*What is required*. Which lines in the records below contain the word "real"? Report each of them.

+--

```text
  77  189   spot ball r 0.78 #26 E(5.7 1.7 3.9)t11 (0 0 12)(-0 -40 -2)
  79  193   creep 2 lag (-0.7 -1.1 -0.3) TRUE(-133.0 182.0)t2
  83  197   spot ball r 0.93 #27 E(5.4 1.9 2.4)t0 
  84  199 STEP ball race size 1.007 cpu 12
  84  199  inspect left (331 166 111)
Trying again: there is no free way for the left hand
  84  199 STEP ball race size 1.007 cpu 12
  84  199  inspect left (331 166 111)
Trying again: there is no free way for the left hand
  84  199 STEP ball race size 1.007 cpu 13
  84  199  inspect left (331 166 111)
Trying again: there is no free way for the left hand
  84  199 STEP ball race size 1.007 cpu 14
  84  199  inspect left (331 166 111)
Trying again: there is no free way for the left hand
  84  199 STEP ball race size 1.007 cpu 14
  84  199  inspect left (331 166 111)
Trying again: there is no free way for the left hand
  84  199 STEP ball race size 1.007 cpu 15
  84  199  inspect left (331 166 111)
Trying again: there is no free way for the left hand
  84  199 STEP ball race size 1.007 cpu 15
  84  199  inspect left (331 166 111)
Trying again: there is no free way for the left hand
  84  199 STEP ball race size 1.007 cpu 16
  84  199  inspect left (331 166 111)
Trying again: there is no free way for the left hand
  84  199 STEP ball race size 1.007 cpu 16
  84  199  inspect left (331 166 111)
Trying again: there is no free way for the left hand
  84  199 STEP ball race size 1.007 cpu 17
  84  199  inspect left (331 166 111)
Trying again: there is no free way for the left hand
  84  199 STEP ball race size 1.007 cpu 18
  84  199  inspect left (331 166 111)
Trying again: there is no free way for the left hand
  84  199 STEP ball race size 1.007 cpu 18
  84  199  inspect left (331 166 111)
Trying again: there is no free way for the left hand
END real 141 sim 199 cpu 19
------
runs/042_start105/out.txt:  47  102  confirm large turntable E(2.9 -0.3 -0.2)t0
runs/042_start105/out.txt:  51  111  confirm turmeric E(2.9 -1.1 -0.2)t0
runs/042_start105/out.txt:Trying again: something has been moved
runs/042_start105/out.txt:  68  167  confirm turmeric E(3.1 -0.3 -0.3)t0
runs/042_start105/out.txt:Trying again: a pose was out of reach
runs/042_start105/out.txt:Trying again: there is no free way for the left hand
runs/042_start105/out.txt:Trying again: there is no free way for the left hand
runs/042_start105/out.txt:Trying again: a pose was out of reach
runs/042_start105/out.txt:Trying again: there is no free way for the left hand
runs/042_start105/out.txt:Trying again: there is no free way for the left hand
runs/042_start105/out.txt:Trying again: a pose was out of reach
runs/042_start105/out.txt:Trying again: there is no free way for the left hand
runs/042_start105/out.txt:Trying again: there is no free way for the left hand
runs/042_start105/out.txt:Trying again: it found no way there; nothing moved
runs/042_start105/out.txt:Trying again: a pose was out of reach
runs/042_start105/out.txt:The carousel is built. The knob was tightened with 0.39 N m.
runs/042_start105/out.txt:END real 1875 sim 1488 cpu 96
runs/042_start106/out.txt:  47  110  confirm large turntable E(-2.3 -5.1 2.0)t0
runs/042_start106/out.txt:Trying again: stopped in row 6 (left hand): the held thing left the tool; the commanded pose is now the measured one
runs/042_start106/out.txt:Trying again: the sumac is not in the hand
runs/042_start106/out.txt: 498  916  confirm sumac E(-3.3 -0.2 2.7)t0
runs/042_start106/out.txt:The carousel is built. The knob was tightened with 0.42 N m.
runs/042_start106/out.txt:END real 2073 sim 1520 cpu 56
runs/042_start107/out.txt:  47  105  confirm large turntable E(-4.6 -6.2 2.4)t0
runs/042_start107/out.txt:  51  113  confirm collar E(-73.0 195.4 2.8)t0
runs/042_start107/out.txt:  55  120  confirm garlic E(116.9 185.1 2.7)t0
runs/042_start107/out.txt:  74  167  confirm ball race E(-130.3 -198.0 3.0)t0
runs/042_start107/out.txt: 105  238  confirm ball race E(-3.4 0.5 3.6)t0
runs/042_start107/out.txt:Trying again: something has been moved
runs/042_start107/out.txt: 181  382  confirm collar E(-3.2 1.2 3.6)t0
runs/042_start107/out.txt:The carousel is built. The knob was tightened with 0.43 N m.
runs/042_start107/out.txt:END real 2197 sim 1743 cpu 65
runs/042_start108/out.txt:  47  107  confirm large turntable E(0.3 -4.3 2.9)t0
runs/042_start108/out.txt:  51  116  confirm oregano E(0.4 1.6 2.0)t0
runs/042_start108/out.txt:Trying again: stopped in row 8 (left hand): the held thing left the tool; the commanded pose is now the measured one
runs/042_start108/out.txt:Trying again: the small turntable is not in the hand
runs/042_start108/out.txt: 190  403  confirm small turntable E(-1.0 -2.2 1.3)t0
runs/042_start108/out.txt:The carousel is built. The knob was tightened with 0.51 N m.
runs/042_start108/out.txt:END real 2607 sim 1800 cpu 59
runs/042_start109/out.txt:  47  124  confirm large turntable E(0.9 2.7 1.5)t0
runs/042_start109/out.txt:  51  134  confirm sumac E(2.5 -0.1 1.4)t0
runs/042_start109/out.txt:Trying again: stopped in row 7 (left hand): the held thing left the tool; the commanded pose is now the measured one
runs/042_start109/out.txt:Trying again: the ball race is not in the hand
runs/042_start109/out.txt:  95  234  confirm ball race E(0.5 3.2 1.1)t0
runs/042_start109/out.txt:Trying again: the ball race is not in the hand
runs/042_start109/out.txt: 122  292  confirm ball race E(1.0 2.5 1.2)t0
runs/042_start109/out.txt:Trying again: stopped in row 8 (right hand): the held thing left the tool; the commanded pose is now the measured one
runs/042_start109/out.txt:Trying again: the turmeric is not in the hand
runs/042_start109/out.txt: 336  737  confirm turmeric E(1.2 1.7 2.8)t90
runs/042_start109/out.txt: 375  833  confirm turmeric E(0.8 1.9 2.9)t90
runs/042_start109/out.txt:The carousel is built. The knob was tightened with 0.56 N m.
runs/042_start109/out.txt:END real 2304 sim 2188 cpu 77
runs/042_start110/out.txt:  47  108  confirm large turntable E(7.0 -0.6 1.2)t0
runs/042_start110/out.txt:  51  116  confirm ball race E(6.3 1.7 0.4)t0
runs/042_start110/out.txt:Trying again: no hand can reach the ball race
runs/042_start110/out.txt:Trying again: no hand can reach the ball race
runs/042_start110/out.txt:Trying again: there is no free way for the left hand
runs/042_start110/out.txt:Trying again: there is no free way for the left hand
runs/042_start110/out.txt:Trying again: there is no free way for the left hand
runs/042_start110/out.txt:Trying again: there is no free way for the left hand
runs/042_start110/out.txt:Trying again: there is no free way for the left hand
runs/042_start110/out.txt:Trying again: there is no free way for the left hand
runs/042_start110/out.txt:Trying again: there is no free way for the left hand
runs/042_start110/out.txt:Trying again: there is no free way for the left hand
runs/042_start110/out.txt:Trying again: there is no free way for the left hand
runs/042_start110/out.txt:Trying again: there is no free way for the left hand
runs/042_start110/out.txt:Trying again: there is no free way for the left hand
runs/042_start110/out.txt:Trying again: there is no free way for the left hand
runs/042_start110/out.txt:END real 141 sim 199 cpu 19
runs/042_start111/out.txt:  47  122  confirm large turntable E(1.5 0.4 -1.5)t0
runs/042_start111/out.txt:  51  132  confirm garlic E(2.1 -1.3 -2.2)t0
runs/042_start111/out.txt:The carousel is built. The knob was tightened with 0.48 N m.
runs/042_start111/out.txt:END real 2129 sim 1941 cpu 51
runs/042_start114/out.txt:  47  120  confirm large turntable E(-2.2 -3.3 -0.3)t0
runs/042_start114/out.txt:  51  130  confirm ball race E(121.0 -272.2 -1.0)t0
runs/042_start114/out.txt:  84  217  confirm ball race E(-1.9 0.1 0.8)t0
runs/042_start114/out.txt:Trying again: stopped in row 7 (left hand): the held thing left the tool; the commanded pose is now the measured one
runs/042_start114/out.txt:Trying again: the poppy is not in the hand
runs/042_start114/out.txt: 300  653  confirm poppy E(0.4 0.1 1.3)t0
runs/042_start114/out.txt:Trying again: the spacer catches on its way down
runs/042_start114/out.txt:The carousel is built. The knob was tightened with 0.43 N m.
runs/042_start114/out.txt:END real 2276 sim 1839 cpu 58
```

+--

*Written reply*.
END real 141 sim 199 cpu 19
runs/042_start105/out.txt:END real 1875 sim 1488 cpu 96
runs/042_start106/out.txt:END real 2073 sim 1520 cpu 56
runs/042_start107/out.txt:END real 2197 sim 1743 cpu 65
runs/042_start108/out.txt:END real 2607 sim 1800 cpu 59
runs/042_start109/out.txt:END real 2304 sim 2188 cpu 77
runs/042_start110/out.txt:END real 141 sim 199 cpu 19
runs/042_start111/out.txt:END real 2129 sim 1941 cpu 51
runs/042_start114/out.txt:END real 2276 sim 1839 cpu 58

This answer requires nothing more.